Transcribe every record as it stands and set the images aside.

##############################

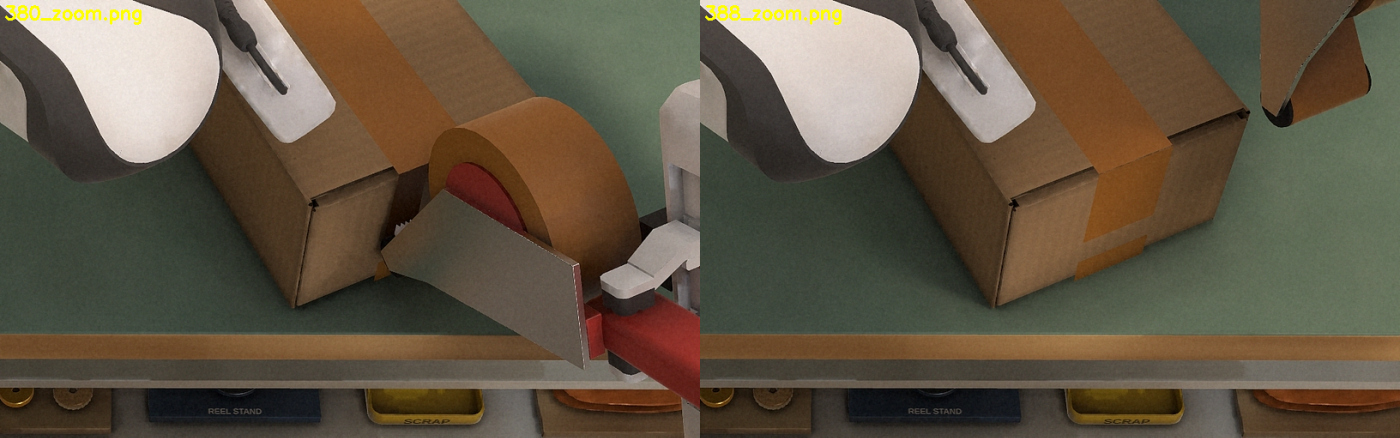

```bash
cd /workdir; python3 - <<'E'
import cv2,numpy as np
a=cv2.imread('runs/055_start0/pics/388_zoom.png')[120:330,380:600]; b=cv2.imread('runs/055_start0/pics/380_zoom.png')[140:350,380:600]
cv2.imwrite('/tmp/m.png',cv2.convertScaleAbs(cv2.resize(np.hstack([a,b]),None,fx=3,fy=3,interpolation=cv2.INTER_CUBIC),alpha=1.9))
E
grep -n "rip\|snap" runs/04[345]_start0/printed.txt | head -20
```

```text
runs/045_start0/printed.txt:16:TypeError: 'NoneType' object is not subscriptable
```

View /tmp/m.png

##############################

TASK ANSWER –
```bash
cd /workdir; python3 - <<'E'
import cv2,numpy as np
a=cv2.imread('runs/055_start0/pics/388_zoom.png')[120:330,380:600]; b=cv2.imread('runs/055_start0/pics/380_zoom.png')[140:350,380:600]
cv2.imwrite('/tmp/m.png',cv2.convertScaleAbs(cv2.resize(np.hstack([a,b]),None,fx=3,fy=3,interpolation=cv2.INTER_CUBIC),alpha=1.9))
E
grep -n "rip\|snap" runs/04[345]_start0/printed.txt | head -20
```

```text
runs/045_start0/printed.txt:16:TypeError: 'NoneType' object is not subscriptable
```

View /tmp/m.png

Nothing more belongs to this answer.